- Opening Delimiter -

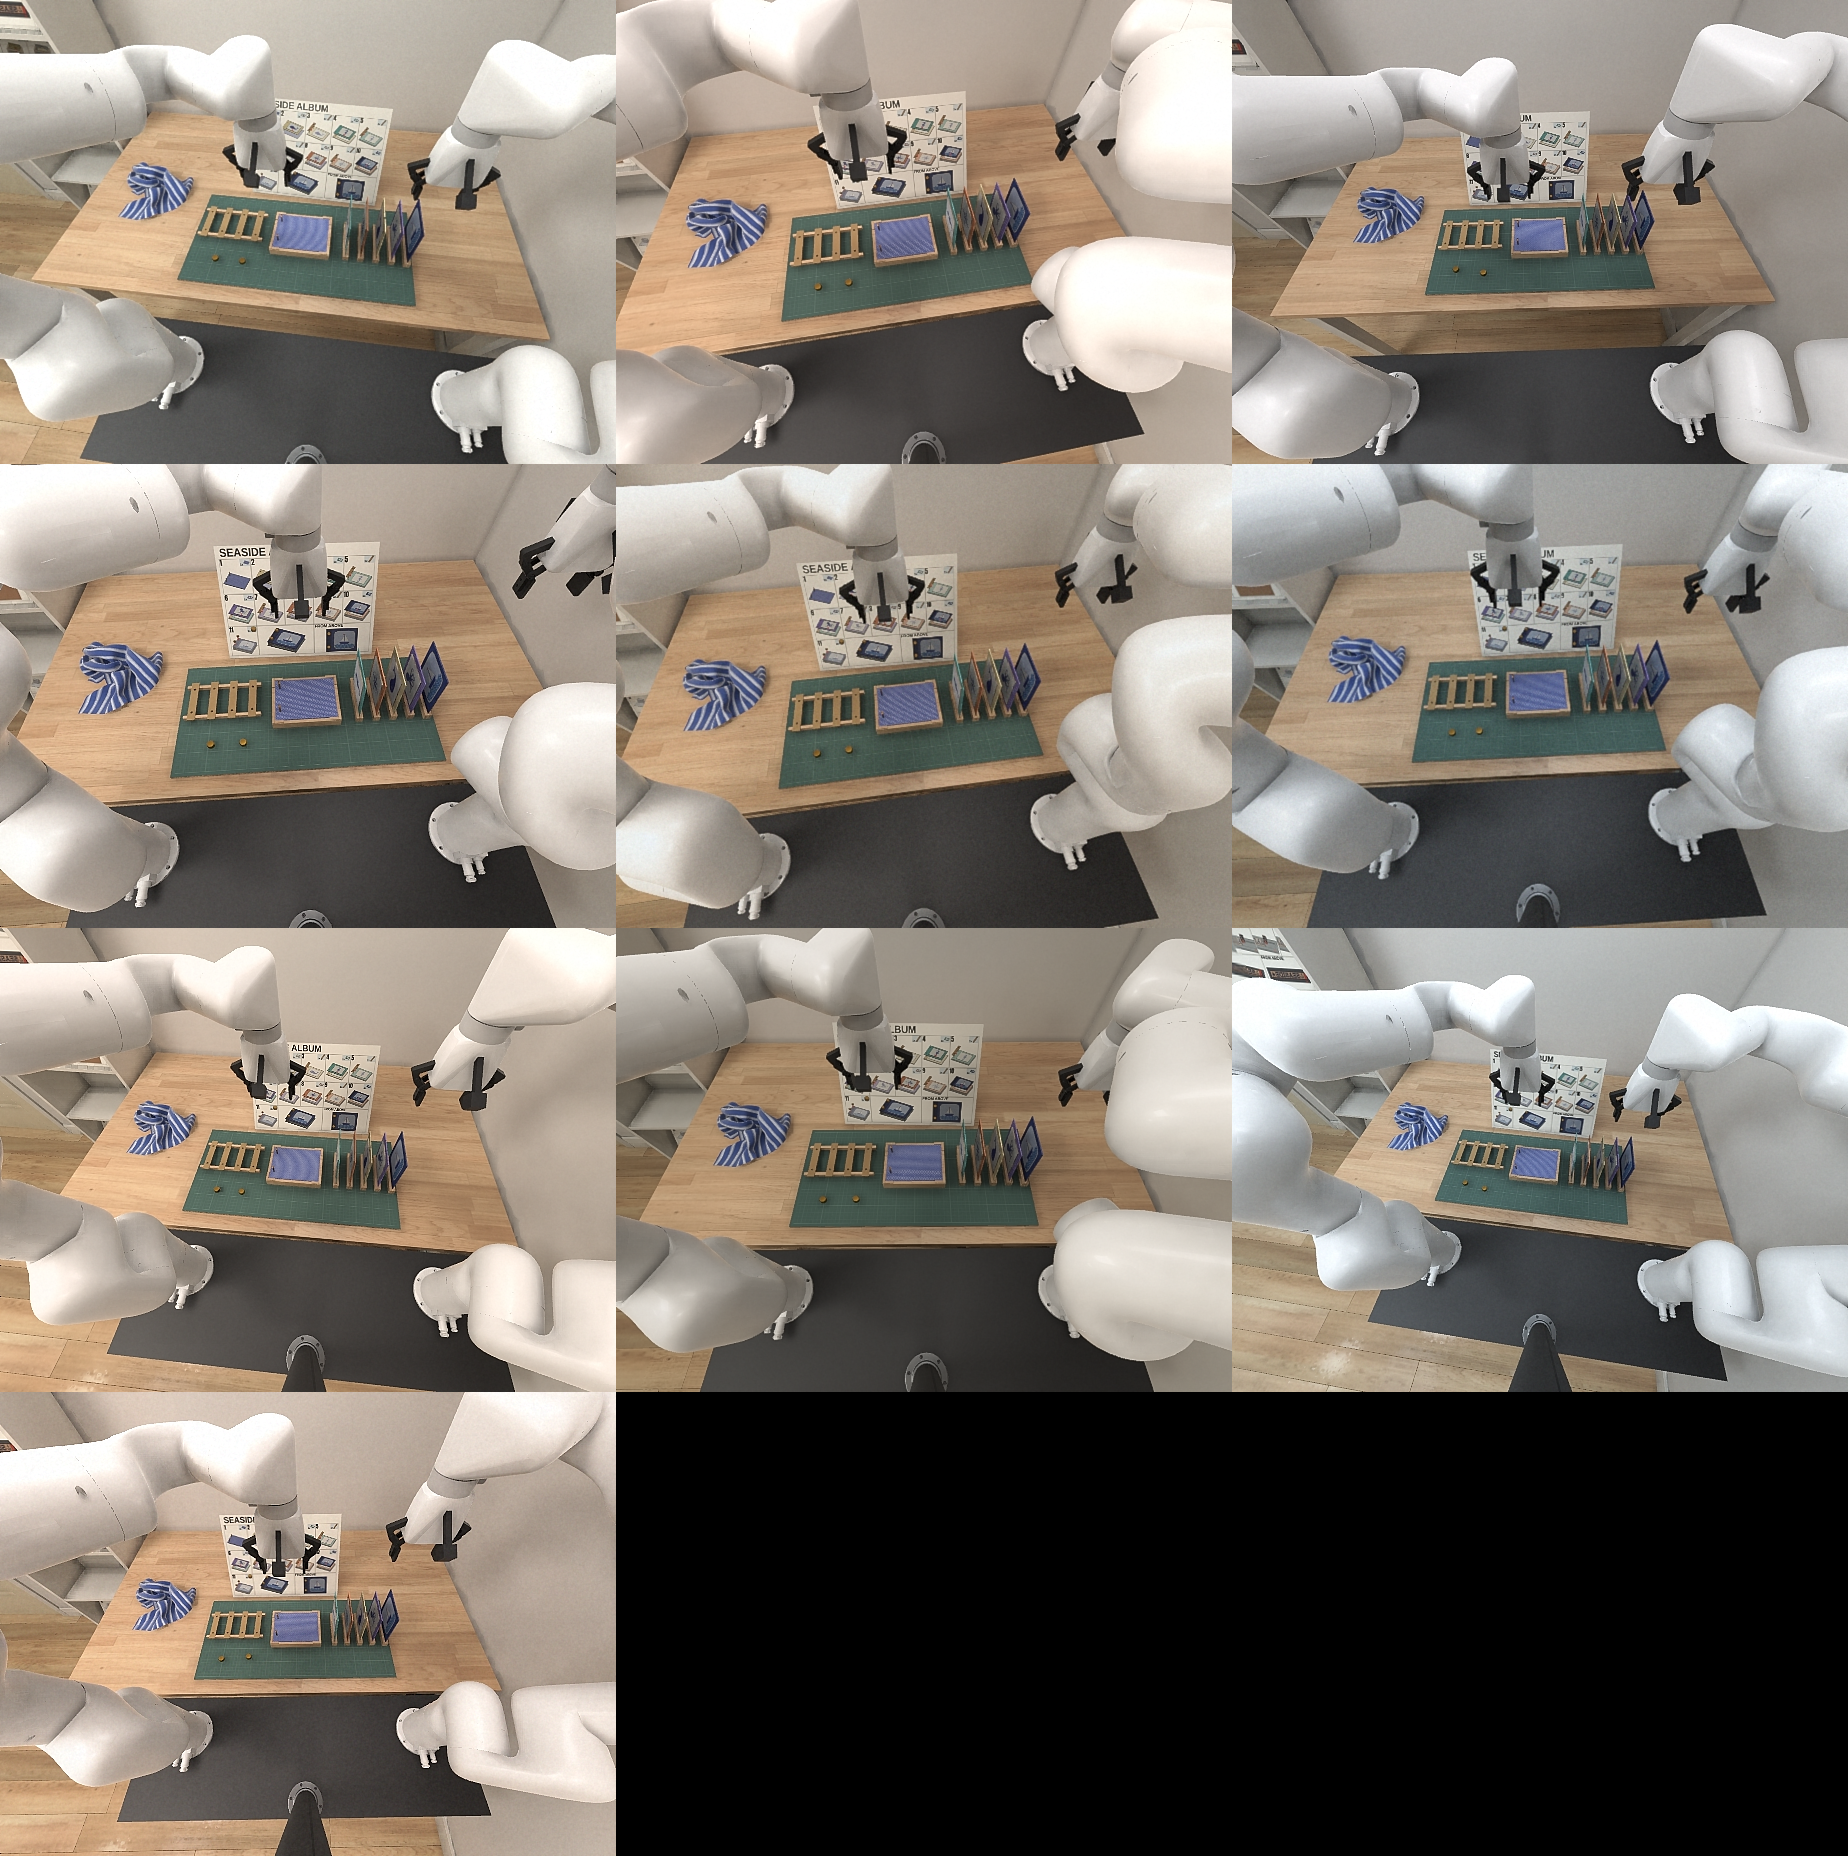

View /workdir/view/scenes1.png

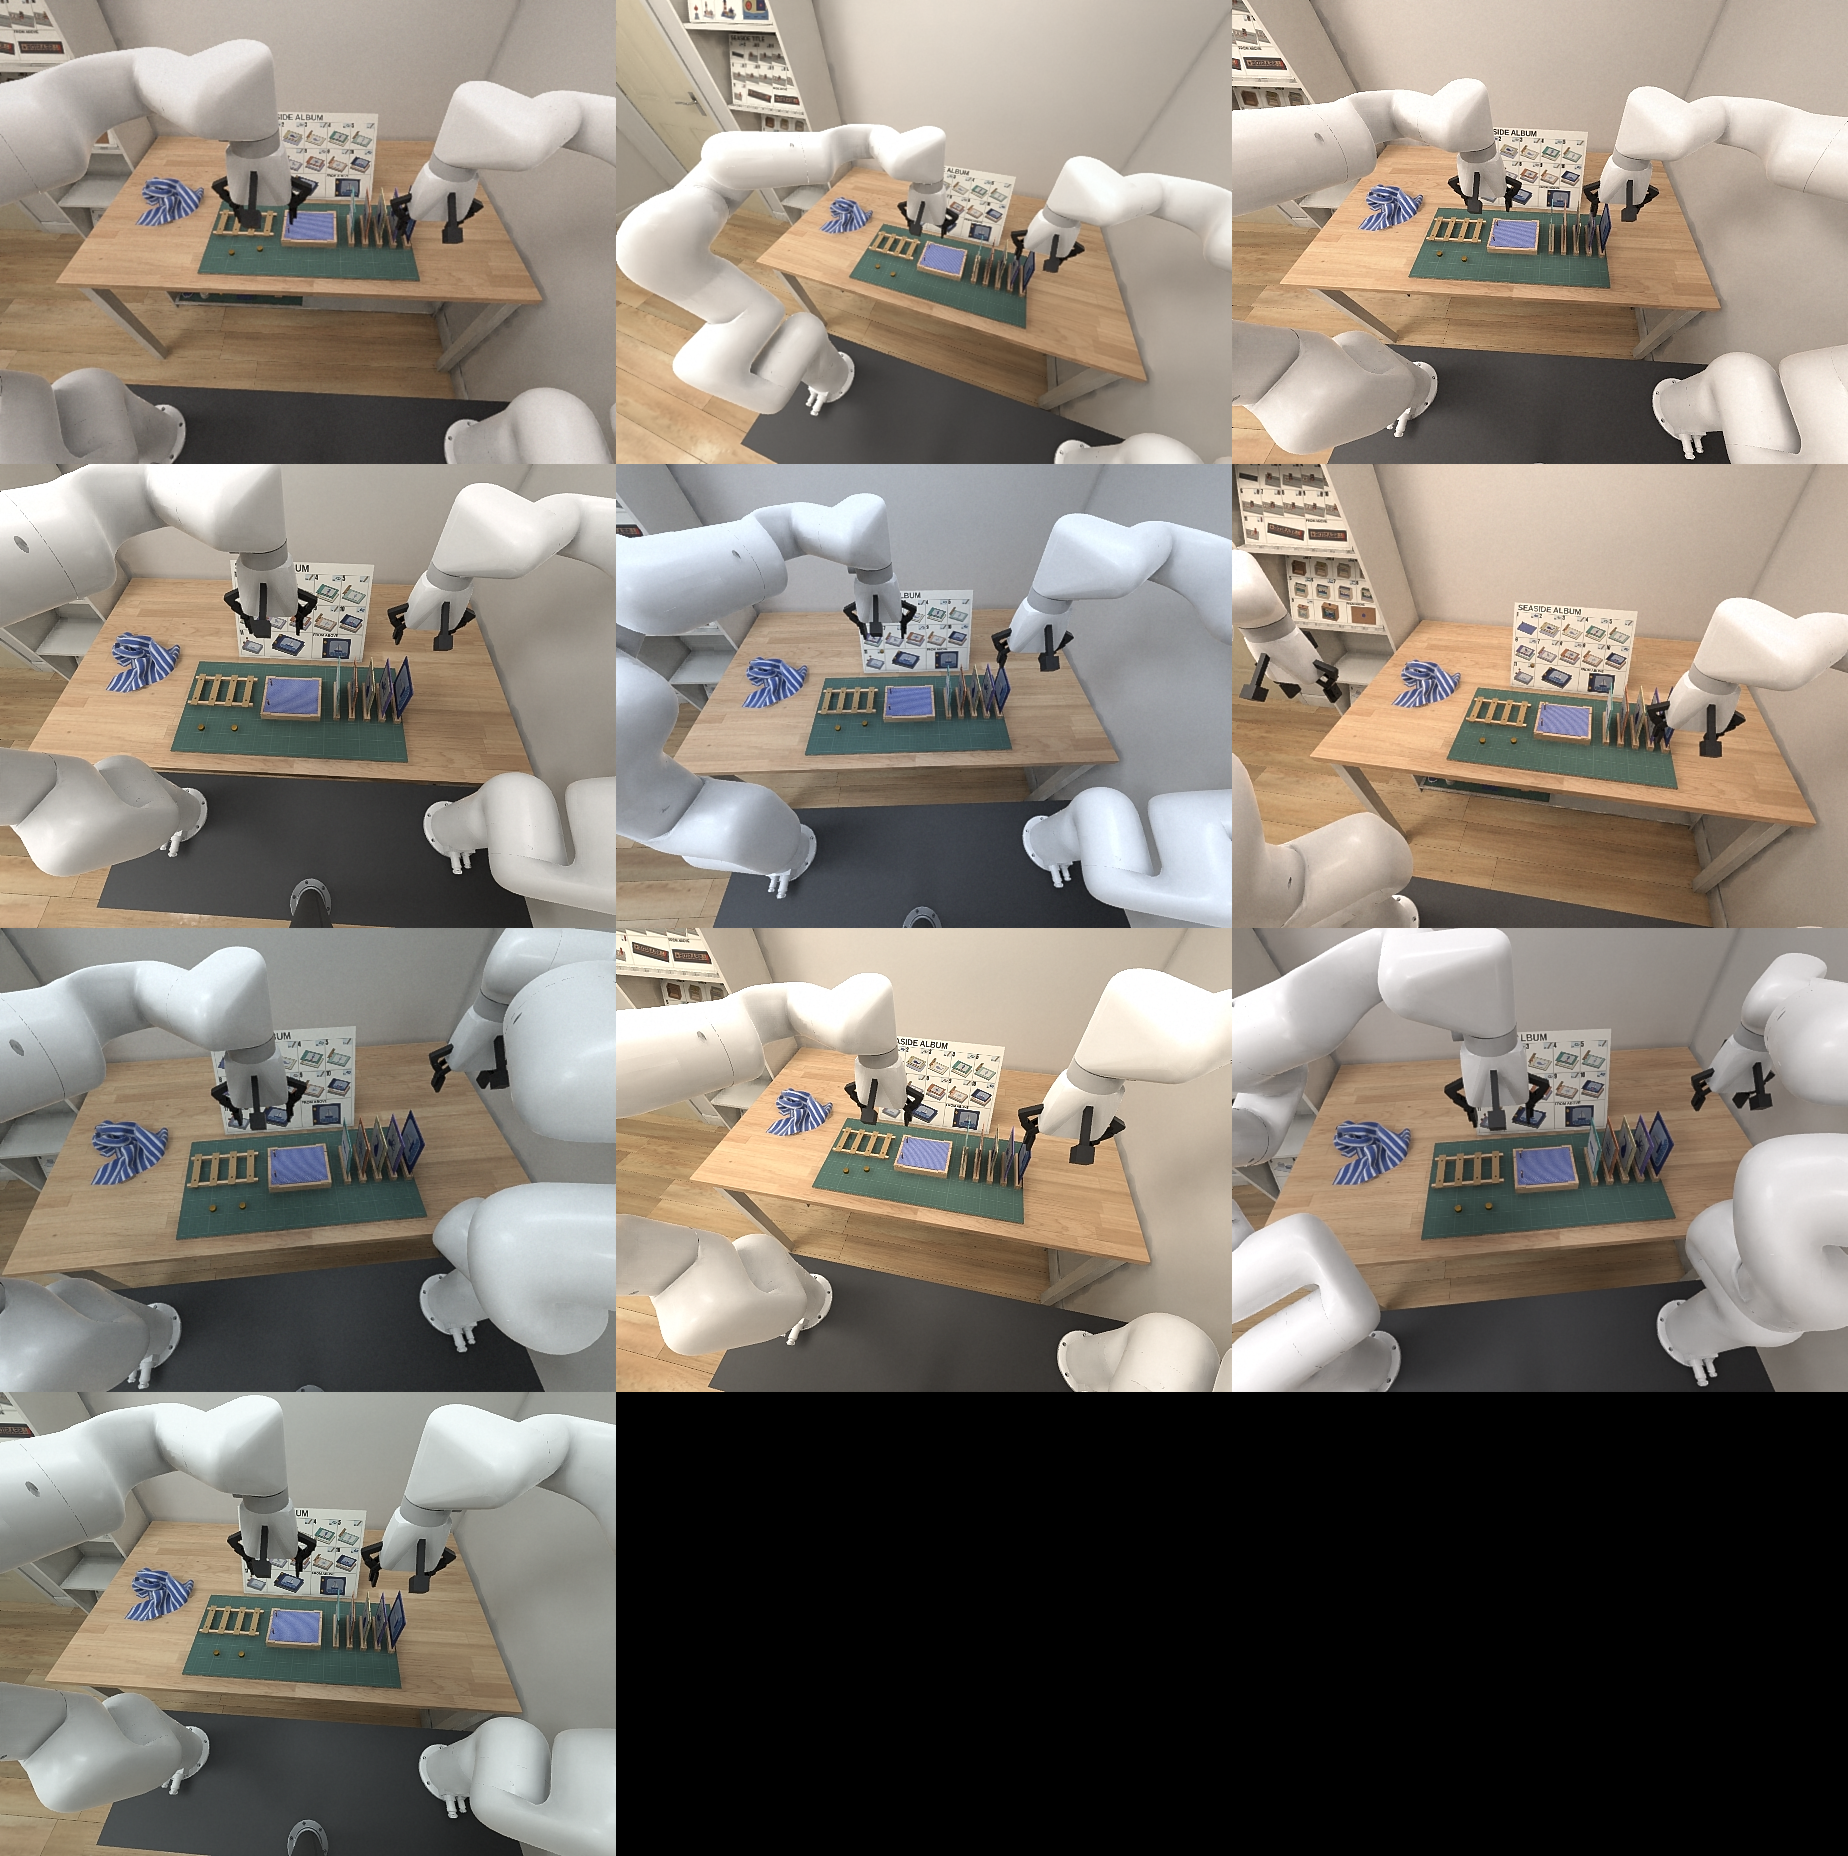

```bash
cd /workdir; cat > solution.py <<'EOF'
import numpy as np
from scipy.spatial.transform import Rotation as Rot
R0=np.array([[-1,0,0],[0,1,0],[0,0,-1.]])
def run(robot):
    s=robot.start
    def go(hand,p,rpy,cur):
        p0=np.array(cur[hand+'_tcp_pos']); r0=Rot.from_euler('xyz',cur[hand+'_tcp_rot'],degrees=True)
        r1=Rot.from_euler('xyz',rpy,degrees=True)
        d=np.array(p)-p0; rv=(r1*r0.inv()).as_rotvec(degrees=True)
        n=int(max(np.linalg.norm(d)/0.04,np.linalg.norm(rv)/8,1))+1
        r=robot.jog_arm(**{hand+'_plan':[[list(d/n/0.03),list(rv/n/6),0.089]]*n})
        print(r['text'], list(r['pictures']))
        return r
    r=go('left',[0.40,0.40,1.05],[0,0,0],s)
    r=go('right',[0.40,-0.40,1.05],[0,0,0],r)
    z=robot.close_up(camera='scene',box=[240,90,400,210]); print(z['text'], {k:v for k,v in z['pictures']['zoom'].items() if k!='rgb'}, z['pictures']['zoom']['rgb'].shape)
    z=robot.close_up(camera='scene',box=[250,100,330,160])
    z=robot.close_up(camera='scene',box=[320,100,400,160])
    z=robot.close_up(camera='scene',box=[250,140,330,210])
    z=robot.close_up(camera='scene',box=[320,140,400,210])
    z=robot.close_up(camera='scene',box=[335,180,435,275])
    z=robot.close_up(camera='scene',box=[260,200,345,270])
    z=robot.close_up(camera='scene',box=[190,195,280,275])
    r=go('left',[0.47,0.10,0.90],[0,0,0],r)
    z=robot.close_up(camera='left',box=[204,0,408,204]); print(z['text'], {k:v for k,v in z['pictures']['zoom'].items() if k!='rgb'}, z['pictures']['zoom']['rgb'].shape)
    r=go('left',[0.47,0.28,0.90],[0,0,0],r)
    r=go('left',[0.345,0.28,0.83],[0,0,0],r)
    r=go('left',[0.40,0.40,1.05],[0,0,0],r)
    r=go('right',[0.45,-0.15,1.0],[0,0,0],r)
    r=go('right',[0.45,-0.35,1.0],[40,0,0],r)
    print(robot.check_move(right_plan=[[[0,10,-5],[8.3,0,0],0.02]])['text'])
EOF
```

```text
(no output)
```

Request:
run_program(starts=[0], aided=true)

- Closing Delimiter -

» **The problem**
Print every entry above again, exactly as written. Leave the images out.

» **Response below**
View /workdir/view/scenes1.png


```bash
cd /workdir; cat > solution.py <<'EOF'
import numpy as np
from scipy.spatial.transform import Rotation as Rot
R0=np.array([[-1,0,0],[0,1,0],[0,0,-1.]])
def run(robot):
    s=robot.start
    def go(hand,p,rpy,cur):
        p0=np.array(cur[hand+'_tcp_pos']); r0=Rot.from_euler('xyz',cur[hand+'_tcp_rot'],degrees=True)
        r1=Rot.from_euler('xyz',rpy,degrees=True)
        d=np.array(p)-p0; rv=(r1*r0.inv()).as_rotvec(degrees=True)
        n=int(max(np.linalg.norm(d)/0.04,np.linalg.norm(rv)/8,1))+1
        r=robot.jog_arm(**{hand+'_plan':[[list(d/n/0.03),list(rv/n/6),0.089]]*n})
        print(r['text'], list(r['pictures']))
        return r
    r=go('left',[0.40,0.40,1.05],[0,0,0],s)
    r=go('right',[0.40,-0.40,1.05],[0,0,0],r)
    z=robot.close_up(camera='scene',box=[240,90,400,210]); print(z['text'], {k:v for k,v in z['pictures']['zoom'].items() if k!='rgb'}, z['pictures']['zoom']['rgb'].shape)
    z=robot.close_up(camera='scene',box=[250,100,330,160])
    z=robot.close_up(camera='scene',box=[320,100,400,160])
    z=robot.close_up(camera='scene',box=[250,140,330,210])
    z=robot.close_up(camera='scene',box=[320,140,400,210])
    z=robot.close_up(camera='scene',box=[335,180,435,275])
    z=robot.close_up(camera='scene',box=[260,200,345,270])
    z=robot.close_up(camera='scene',box=[190,195,280,275])
    r=go('left',[0.47,0.10,0.90],[0,0,0],r)
    z=robot.close_up(camera='left',box=[204,0,408,204]); print(z['text'], {k:v for k,v in z['pictures']['zoom'].items() if k!='rgb'}, z['pictures']['zoom']['rgb'].shape)
    r=go('left',[0.47,0.28,0.90],[0,0,0],r)
    r=go('left',[0.345,0.28,0.83],[0,0,0],r)
    r=go('left',[0.40,0.40,1.05],[0,0,0],r)
    r=go('right',[0.45,-0.15,1.0],[0,0,0],r)
    r=go('right',[0.45,-0.35,1.0],[40,0,0],r)
    print(robot.check_move(right_plan=[[[0,10,-5],[8.3,0,0],0.02]])['text'])
EOF
```

```text
(no output)
```

Request:
run_program(starts=[0], aided=true)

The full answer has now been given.